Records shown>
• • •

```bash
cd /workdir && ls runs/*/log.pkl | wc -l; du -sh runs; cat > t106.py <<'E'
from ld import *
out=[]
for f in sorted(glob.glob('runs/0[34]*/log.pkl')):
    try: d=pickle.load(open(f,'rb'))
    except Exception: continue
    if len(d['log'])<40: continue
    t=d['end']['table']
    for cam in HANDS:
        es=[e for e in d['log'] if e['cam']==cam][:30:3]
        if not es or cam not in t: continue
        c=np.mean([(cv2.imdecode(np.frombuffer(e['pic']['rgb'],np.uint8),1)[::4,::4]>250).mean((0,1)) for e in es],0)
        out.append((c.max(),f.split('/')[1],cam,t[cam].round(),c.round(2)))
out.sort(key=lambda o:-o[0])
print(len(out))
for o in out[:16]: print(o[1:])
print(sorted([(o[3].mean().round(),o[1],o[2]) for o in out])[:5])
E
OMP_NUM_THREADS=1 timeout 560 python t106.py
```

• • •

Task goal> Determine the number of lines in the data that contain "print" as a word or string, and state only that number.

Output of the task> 3